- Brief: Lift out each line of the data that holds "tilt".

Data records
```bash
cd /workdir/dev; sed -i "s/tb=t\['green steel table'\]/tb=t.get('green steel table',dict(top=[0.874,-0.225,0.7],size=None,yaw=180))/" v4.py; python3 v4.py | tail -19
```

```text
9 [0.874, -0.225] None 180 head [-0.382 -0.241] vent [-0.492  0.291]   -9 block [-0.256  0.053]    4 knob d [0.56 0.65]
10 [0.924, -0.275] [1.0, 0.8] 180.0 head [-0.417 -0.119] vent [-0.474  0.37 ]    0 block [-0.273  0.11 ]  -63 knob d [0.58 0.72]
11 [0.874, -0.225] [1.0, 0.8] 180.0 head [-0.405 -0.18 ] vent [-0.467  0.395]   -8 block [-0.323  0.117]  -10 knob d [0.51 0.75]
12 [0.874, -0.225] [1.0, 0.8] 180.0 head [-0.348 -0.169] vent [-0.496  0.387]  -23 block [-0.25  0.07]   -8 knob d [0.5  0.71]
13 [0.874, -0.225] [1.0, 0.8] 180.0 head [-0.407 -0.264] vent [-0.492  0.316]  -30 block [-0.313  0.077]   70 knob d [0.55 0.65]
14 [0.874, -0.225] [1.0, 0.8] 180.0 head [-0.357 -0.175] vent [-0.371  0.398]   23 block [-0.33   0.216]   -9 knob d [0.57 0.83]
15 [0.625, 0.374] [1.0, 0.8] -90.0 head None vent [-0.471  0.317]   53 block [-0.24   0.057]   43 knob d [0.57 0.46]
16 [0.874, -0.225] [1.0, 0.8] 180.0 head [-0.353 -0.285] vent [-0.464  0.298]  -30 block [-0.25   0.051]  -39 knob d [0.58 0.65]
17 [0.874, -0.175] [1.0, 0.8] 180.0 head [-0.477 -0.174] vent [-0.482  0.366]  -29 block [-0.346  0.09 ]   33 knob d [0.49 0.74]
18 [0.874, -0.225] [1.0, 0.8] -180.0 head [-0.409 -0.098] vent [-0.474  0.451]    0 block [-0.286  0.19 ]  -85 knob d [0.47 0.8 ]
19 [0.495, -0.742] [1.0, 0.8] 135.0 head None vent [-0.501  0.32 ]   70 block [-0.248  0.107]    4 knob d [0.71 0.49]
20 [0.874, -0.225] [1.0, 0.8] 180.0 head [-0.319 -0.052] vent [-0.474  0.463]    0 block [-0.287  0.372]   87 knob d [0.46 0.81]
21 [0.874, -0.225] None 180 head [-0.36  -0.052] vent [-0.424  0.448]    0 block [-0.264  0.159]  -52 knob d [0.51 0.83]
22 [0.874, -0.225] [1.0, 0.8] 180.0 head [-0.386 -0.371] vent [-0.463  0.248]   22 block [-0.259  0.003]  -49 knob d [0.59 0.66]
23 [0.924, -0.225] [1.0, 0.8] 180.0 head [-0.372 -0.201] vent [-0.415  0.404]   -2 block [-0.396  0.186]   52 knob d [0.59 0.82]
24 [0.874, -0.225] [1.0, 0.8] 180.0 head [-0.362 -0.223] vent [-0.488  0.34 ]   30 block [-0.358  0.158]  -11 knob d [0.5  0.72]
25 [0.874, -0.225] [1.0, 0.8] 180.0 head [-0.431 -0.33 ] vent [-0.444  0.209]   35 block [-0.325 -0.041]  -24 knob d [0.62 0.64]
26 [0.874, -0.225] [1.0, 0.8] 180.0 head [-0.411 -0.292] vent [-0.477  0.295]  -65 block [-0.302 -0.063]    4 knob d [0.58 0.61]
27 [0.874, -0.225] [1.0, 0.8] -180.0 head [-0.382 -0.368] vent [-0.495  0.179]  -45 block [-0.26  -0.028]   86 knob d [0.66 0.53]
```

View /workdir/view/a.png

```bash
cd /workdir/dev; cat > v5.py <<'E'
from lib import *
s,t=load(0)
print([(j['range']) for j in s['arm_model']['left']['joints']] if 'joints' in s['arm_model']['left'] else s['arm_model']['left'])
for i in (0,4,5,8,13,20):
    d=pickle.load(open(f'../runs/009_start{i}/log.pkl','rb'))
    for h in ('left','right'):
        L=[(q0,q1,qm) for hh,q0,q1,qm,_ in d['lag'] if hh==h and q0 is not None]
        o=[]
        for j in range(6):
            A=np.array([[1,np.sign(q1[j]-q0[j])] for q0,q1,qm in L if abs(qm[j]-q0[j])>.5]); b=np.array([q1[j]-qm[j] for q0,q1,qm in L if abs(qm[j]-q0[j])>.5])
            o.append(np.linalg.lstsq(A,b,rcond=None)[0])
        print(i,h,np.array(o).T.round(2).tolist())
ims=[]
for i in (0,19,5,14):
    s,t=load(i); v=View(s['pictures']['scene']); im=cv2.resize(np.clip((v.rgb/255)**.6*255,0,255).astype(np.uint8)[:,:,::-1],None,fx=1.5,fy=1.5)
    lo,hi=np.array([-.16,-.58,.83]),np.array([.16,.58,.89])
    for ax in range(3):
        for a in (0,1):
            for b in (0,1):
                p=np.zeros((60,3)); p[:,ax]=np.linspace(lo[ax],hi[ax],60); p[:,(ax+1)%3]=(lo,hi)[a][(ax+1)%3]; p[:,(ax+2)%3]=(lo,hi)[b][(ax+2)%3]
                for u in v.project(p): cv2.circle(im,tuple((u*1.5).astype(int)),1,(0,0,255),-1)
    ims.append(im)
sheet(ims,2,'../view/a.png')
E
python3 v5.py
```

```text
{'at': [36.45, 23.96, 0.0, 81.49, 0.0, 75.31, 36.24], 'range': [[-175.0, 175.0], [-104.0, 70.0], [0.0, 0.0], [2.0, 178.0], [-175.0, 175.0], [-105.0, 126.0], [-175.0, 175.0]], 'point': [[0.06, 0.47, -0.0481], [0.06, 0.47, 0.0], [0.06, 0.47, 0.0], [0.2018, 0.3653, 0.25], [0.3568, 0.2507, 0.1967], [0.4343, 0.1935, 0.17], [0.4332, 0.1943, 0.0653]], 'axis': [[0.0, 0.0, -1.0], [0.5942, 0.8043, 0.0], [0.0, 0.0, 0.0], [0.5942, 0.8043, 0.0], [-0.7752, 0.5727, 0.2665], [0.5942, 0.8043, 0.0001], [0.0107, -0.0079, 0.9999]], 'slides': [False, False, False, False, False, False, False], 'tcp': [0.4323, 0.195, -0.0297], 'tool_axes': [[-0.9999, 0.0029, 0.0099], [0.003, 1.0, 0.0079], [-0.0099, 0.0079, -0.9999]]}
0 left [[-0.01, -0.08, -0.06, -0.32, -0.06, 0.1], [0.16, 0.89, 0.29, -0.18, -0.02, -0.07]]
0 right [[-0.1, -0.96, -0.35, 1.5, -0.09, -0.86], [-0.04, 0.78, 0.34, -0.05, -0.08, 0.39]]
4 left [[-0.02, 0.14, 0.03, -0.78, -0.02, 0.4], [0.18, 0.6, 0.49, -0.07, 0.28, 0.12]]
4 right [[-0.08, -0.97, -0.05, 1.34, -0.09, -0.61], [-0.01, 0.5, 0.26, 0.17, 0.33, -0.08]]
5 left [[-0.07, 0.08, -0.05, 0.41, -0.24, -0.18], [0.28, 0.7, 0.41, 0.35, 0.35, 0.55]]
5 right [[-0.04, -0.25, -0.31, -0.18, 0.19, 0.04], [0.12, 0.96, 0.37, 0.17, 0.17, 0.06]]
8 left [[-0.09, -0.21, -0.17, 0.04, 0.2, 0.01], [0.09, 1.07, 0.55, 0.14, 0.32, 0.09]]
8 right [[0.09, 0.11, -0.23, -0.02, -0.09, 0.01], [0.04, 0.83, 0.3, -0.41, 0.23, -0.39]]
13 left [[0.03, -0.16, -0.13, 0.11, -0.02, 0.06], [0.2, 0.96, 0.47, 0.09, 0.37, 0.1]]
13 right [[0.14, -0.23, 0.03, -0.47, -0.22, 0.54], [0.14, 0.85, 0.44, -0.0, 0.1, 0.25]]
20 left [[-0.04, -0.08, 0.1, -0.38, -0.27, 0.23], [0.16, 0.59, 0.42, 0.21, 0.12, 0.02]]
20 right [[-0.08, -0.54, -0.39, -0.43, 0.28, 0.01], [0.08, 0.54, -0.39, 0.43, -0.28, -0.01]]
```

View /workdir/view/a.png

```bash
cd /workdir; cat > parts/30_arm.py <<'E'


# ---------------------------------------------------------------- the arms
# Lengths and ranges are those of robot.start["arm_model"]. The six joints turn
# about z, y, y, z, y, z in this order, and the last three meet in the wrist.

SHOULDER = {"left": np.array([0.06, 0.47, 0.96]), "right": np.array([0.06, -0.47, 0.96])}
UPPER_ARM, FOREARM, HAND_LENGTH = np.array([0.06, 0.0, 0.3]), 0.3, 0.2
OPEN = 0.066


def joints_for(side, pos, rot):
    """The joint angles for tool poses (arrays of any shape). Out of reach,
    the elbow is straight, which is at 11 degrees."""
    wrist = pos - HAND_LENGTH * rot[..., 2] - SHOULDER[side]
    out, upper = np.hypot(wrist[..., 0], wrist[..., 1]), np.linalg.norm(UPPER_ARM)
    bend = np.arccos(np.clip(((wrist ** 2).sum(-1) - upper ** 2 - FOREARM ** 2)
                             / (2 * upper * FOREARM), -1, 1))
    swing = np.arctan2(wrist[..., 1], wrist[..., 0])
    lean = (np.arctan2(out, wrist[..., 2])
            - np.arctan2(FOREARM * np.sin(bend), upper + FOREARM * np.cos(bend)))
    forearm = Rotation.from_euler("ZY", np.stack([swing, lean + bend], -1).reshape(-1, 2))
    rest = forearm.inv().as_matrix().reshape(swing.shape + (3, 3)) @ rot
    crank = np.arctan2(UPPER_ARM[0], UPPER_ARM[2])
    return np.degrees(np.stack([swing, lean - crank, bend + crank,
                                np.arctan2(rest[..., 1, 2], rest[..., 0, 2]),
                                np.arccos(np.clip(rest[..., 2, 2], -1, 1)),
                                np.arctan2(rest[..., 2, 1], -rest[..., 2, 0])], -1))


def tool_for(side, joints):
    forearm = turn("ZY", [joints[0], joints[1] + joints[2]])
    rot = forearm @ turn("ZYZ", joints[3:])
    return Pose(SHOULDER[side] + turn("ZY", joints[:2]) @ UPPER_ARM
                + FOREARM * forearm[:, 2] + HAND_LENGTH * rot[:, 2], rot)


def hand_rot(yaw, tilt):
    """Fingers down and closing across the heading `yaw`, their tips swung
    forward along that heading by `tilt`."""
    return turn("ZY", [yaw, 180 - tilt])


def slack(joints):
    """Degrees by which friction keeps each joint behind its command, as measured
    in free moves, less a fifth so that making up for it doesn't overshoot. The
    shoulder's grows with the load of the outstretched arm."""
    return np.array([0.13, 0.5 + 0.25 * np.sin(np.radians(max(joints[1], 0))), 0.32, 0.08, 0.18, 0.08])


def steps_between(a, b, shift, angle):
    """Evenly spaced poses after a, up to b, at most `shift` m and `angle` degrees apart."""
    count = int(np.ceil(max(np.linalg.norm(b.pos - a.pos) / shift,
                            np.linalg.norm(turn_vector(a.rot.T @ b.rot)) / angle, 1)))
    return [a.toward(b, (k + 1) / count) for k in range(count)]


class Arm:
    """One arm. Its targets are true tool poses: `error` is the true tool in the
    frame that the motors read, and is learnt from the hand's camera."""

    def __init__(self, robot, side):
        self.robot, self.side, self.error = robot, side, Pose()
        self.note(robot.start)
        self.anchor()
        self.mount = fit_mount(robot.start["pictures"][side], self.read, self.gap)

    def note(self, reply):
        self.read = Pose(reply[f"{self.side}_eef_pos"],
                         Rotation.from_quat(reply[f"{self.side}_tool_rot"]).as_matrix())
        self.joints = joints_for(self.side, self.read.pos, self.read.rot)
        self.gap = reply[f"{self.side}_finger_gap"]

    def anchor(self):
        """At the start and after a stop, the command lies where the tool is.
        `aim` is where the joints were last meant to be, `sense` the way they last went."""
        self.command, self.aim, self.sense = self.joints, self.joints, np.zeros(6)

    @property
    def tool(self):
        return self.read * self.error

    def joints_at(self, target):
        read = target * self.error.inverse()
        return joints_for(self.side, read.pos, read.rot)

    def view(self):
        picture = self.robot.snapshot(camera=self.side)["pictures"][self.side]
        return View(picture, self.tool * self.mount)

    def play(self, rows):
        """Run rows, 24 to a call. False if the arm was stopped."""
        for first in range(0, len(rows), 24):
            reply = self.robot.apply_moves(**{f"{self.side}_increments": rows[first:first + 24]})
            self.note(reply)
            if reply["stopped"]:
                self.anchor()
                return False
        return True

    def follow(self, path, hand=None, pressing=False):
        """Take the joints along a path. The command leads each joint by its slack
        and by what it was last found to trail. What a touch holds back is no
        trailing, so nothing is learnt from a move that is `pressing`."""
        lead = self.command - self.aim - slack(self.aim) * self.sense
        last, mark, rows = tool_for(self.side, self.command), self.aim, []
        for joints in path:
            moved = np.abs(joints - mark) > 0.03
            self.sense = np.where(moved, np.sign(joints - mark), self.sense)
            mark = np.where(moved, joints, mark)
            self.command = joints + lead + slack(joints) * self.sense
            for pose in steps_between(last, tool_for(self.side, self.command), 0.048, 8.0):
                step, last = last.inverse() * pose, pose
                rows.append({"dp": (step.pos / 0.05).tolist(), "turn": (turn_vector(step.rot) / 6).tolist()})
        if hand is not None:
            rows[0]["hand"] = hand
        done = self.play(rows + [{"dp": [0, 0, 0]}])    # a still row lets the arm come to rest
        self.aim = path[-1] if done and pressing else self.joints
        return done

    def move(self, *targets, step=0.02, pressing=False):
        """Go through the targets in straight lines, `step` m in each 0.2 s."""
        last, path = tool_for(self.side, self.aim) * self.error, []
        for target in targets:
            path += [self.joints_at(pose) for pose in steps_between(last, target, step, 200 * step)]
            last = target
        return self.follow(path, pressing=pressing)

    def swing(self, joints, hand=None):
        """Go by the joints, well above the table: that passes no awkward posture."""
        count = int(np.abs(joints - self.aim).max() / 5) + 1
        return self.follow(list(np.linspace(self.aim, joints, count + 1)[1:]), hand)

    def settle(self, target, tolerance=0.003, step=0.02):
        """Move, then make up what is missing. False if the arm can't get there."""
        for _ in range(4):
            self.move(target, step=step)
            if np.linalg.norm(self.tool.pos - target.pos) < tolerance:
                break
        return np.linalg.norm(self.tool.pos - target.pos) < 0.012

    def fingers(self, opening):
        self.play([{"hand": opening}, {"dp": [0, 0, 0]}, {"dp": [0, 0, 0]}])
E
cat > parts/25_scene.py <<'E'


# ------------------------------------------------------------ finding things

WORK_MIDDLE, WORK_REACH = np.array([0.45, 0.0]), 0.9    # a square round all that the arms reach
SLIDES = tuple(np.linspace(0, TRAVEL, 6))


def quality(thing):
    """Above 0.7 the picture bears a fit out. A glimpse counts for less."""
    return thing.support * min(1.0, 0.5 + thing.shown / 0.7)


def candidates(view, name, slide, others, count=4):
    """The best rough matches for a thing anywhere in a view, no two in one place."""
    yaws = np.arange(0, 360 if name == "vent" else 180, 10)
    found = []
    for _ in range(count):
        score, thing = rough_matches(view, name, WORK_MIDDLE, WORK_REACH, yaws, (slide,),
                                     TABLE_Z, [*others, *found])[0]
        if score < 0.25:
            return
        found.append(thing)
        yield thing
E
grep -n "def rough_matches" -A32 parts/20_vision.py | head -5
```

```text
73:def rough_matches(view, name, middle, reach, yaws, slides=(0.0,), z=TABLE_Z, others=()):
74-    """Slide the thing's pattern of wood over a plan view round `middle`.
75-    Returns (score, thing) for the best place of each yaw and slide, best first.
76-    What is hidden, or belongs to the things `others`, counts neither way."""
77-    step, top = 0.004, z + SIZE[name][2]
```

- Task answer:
def hand_rot(yaw, tilt):
    forward along that heading by `tilt`."""
    return turn("ZY", [yaw, 180 - tilt])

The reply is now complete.